Он смотрел на меня — устало, скучающе. Сколько женщин говорили ему то же самое? Сколько плакали, клялись, умоляли? Для него я была просто строчкой в деле. Номером. Никем.
— Советую сотрудничать со следствием, — сказал он. — Признание вины смягчит приговор.
— Я не виновата!
— Это решит суд.
— Мне нужен адвокат! Мой муж наймёт адвоката!
— Муж? — он заглянул в бумаги. — Воронов Александр Дмитриевич?
— Да!
— Он не отвечает на запросы следствия.
Не отвечает.
Что значит — не отвечает?
Меня отвели обратно. Я шла по коридору на негнущихся ногах, и мир качался, как палуба корабля в шторм.
Сорок семь миллионов.
Моя подпись на документах.
Счёт на моё имя.
Муж не отвечает на запросы.
Как? Почему? Что происходит?
Третий день.
Я написала Саше. Первое письмо.
У нас забирали бумагу и ручку после написания — выдавали на час, не больше. Я писала быстро, захлёбываясь словами, роняя слёзы на строчки.
«Саша, любимый мой.
Меня арестовали. Обвиняют в краже денег из фонда. Это неправда, клянусь тебе всем, что у нас есть. Я ничего не делала. Ты знаешь меня. Ты знаешь, что я не способна на это.
Пожалуйста, приезжай. Пожалуйста, вытащи меня отсюда. Мне так страшно, Саша. Так страшно.
Алёша толкается. Он скучает по папе. Я тоже.
Я люблю тебя. Жду.
Твоя Оксана, твой воробей».
Письмо забрали. Сказали — отправят.
Я ждала ответа. День. Два. Неделю.
Ничего.
Четвёртый день. Пятый. Шестой.
Я просила о свидании. Каждый день. Это стало ритуалом — единственным, что держало меня на плаву.
— Воронов Александр Дмитриевич. Мой муж. Он должен был записаться.
— Никто не записывался.
— Проверьте ещё раз. Пожалуйста.
— Не записывался. Следующая.
Седьмой день. Восьмой.
Я написала второе письмо. Третье. Пятое. Десятое.
Ответа не было.
Может, не доходят? Может, теряются на почте? Может, он не получил, не знает, ищет меня, сходит с ума?
Ночами я представляла: он звонит по всем больницам, моргам, отделениям полиции. Он нанимает детективов. Он поднимает все свои связи. Он не спит, не ест, не живёт — потому что меня нет рядом.

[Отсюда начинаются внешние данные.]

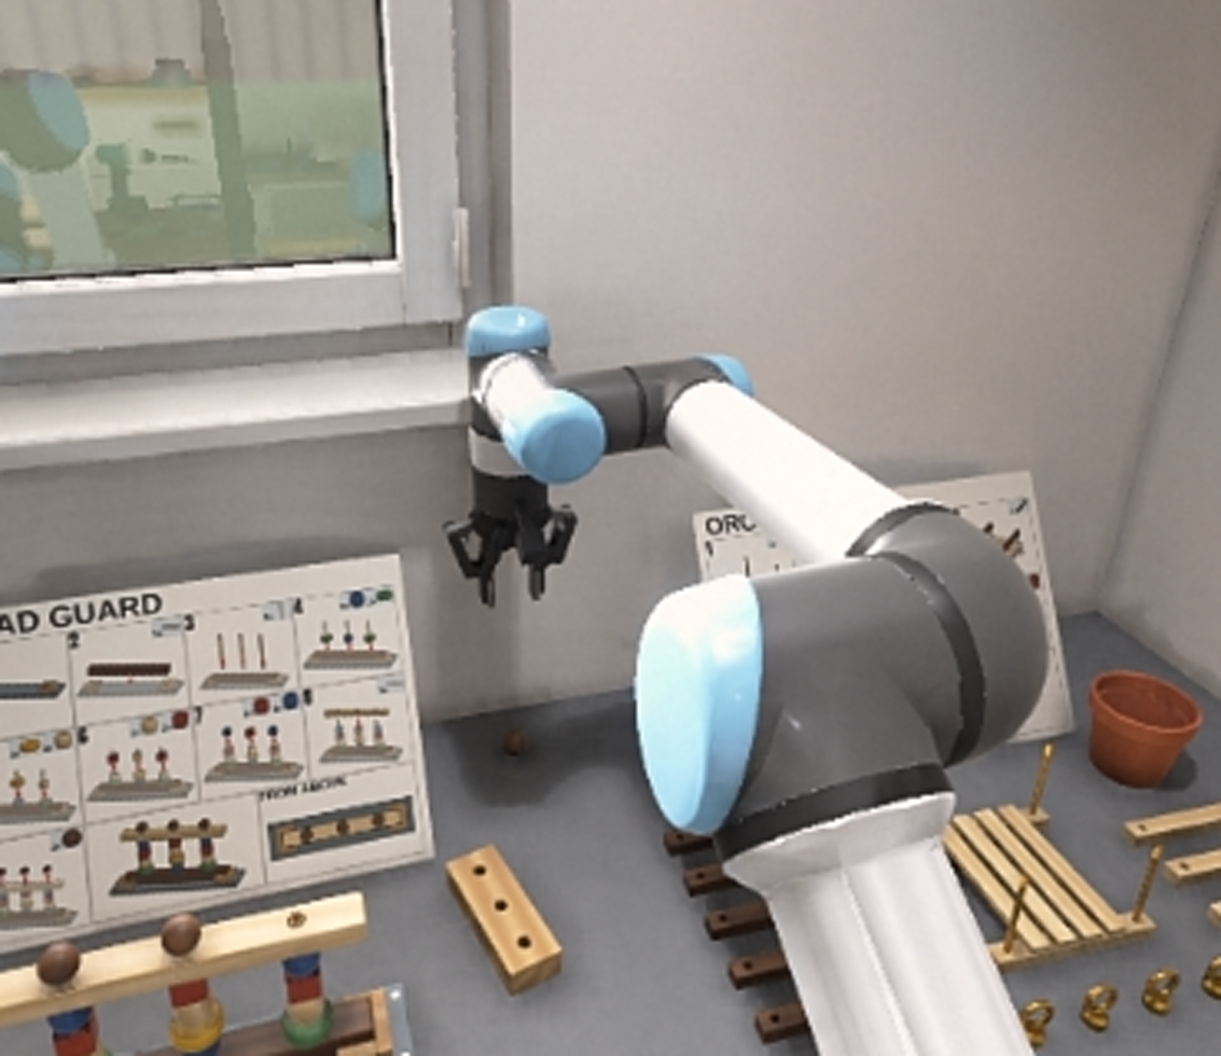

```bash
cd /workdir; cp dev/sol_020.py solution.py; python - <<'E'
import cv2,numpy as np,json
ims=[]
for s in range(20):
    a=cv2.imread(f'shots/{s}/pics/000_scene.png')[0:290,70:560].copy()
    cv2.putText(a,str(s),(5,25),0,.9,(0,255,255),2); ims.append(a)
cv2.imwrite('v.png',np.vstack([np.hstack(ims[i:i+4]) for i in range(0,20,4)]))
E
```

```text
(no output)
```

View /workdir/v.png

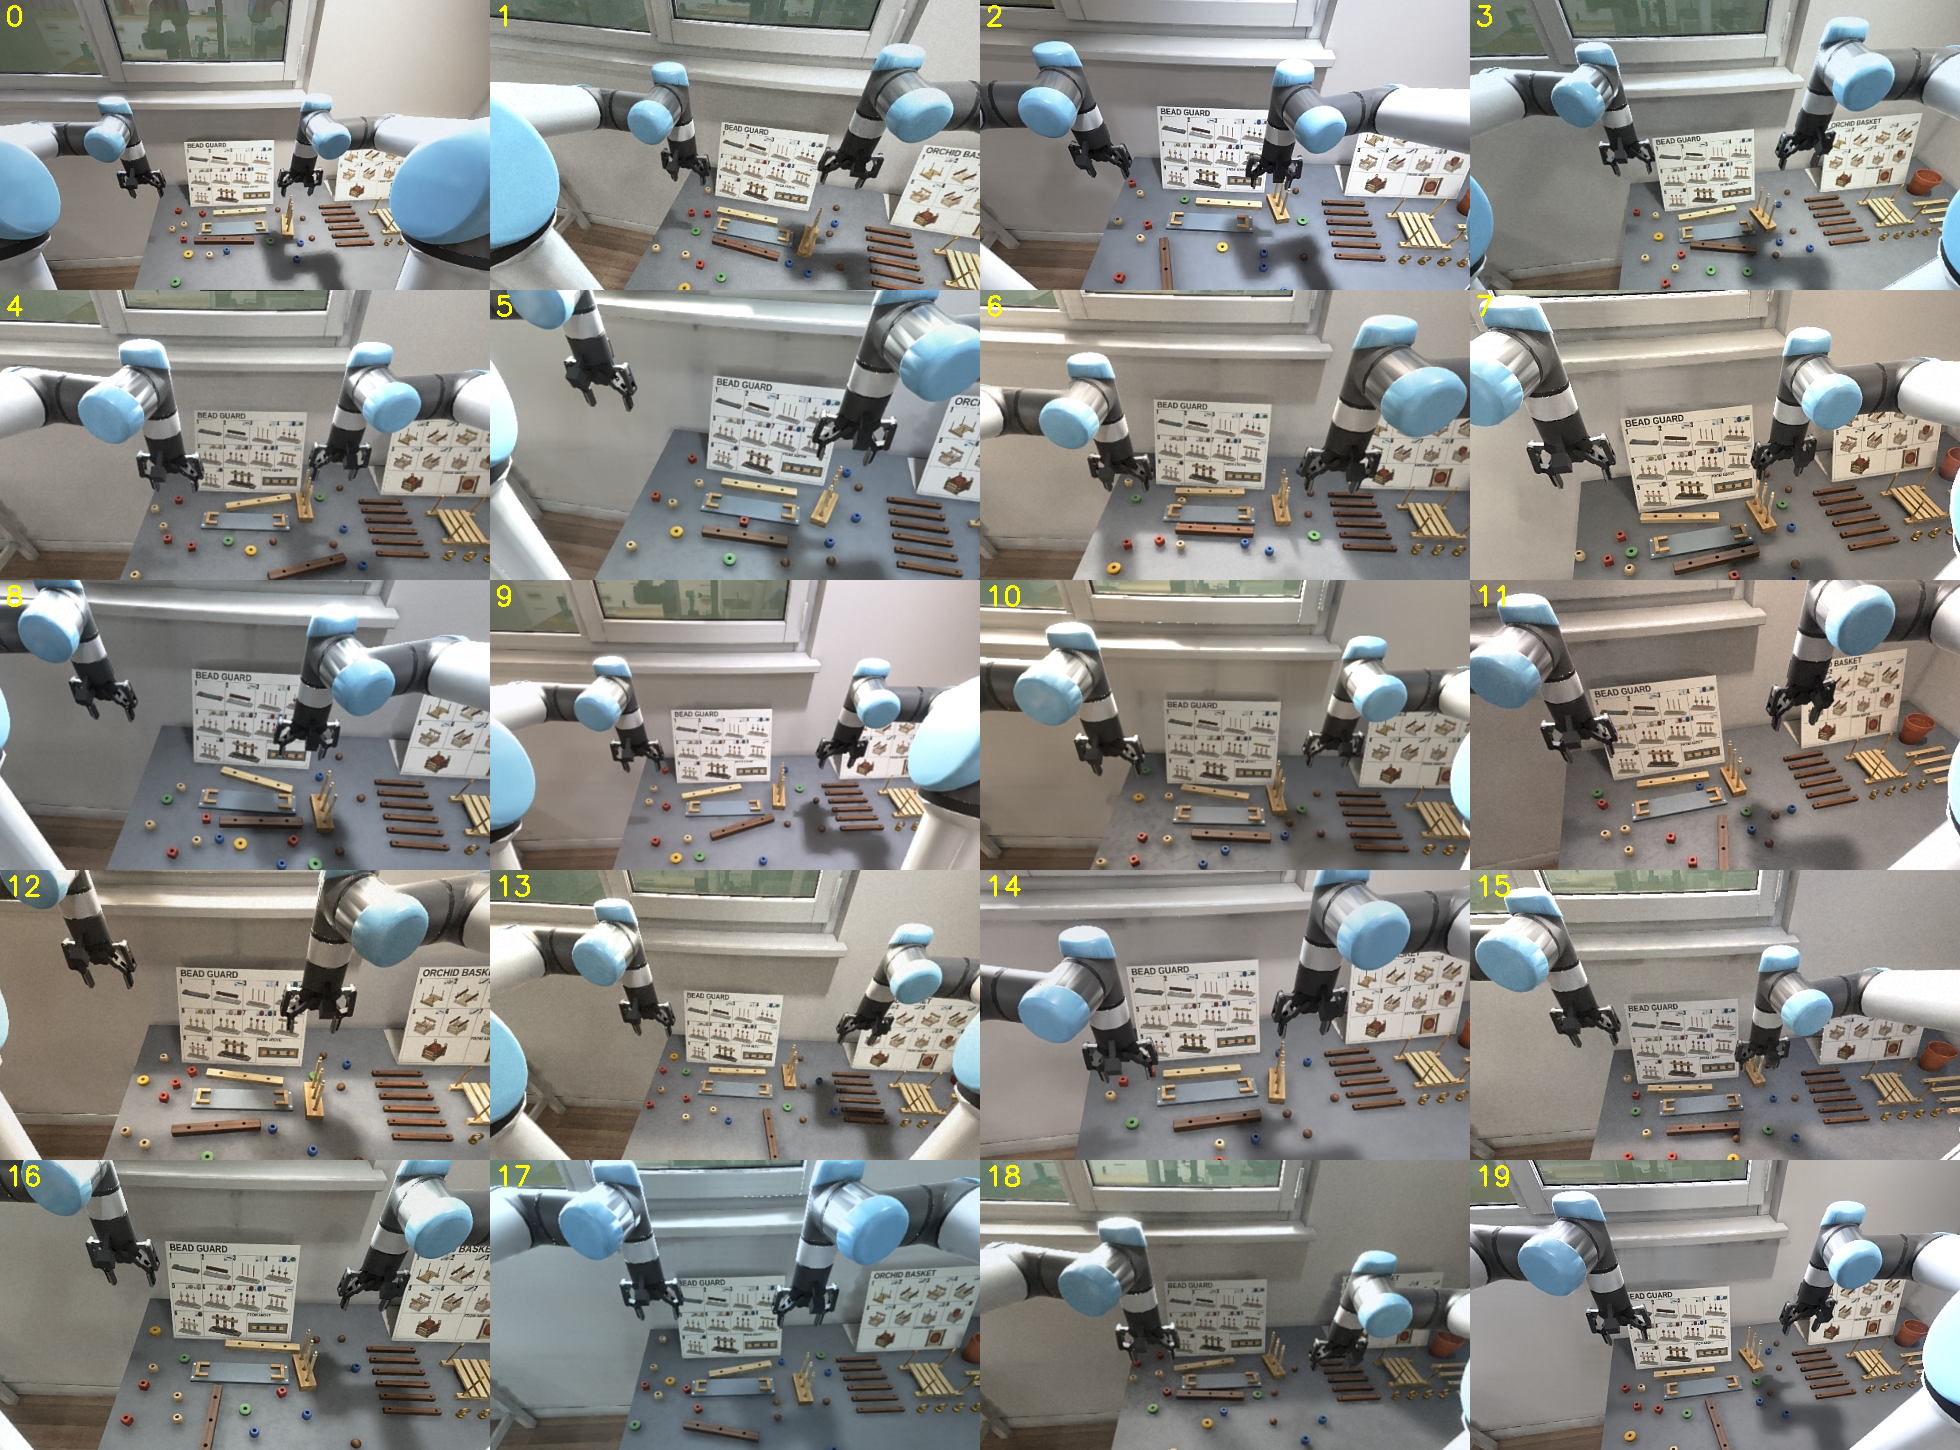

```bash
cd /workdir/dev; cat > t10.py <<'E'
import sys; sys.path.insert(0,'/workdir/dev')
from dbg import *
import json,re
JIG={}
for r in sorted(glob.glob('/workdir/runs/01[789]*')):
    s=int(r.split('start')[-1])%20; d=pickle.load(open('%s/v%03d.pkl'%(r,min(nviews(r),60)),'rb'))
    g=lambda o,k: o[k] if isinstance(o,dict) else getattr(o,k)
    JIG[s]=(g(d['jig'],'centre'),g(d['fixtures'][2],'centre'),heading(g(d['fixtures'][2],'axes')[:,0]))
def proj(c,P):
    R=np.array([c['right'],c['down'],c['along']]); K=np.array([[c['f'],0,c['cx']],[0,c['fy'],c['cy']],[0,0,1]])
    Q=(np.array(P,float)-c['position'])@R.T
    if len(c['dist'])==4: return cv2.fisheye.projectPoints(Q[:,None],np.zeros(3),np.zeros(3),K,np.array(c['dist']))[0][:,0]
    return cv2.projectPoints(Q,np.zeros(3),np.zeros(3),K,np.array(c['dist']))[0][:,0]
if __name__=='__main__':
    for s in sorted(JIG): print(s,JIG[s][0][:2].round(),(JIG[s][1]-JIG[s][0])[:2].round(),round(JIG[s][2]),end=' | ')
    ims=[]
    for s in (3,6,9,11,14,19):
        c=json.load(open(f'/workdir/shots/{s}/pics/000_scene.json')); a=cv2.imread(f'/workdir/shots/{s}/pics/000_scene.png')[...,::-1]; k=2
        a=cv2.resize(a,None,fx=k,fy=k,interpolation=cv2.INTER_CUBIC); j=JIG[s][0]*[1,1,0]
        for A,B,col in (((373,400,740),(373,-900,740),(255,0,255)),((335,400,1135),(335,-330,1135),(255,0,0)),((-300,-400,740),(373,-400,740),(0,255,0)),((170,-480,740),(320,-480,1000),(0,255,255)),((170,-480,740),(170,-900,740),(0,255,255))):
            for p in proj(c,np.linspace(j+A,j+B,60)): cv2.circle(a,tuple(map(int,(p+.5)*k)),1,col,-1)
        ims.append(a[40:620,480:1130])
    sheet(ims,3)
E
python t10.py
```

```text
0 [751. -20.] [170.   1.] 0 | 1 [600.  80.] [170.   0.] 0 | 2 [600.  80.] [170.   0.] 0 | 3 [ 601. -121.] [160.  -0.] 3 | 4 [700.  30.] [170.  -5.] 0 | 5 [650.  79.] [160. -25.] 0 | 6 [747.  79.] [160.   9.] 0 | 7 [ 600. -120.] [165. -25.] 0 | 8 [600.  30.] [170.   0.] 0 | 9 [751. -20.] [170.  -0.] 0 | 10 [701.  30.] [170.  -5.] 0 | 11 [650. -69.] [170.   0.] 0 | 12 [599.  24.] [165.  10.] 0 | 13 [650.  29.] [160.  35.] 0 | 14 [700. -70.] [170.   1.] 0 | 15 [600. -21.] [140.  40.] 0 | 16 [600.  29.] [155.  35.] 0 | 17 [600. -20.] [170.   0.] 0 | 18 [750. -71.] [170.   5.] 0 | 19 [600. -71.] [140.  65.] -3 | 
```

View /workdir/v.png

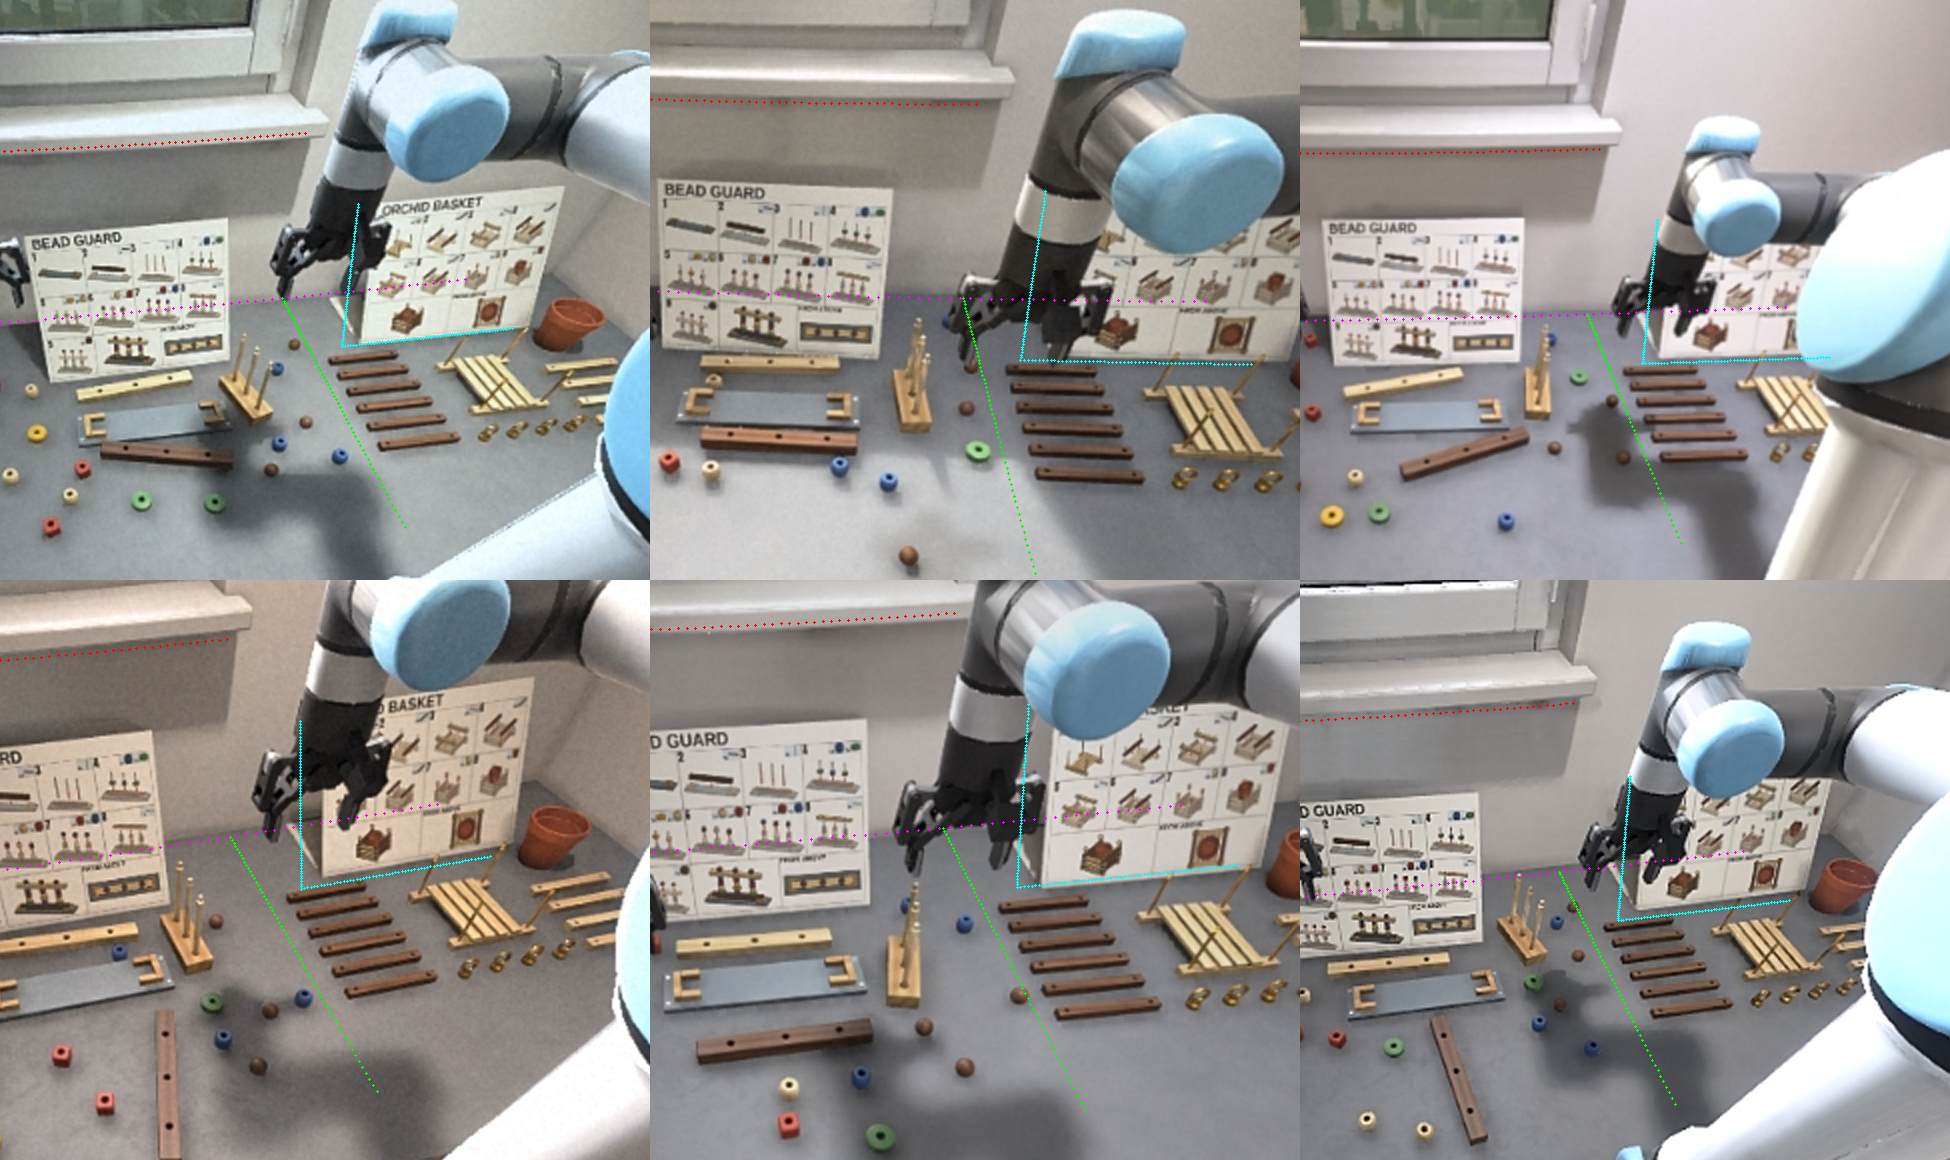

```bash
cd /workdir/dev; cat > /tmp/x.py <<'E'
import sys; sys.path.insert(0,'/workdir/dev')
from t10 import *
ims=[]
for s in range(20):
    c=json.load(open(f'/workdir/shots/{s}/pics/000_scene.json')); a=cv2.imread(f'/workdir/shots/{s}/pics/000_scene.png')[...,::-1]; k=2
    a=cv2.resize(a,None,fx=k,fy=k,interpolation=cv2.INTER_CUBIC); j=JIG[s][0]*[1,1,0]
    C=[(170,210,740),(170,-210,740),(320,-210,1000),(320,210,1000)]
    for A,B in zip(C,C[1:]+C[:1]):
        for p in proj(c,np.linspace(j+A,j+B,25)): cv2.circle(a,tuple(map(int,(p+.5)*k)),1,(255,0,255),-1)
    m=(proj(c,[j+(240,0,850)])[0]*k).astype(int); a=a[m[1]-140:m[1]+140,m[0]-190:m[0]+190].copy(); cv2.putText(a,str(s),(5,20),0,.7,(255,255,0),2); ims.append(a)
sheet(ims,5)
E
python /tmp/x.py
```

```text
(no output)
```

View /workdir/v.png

Он любит меня. Он не может просто... исчезнуть.
Или может?
Нет. Не думать об этом. Не сметь.
Детдомовские не верят в сказки. Но я поверила. Один раз. Ему.
Он не может меня предать.
Не может.
Двадцатый день.
Сокамерницы перестали смотреть на меня как на чужую. Женщина с татуировкой — её звали Марго, она сидела за убийство сожителя, который бил её пятнадцать лет — иногда делилась едой.
— Ешь, — говорила она. — Ребёнку надо.
Я ела. Через силу, давясь, — но ела. Ради Алёши.
— Муж не приходит? — спросила она однажды.
— Пока нет.
— Сколько ждёшь?
— Двадцать дней.
Она хмыкнула. Прикурила сигарету — здесь это была валюта, за сигареты можно было купить что угодно.
— Мой тоже не пришёл. Никто не пришёл. За пятнадцать лет — ни одного свидания.
— У меня по-другому.
— У всех по-другому, куколка. Пока не станет одинаково.
Я отвернулась к стене. Не хотела слушать. Не хотела верить.
У меня по-другому. Саша — не такой. Саша любит меня.
Любит же?
Сорок третий день.
Сорок три письма. Ни одного ответа. Ни одного свидания. Ни одного знака, что он вообще существует.
Я похудела так, что рёбра торчали сквозь кожу. Щёки ввалились. Волосы лезли клоками — от стресса, от еды, от воды, которая воняла ржавчиной. Только живот рос — упрямо, вопреки всему. Алёша жил, толкался, напоминал: мама, я здесь. Мама, держись.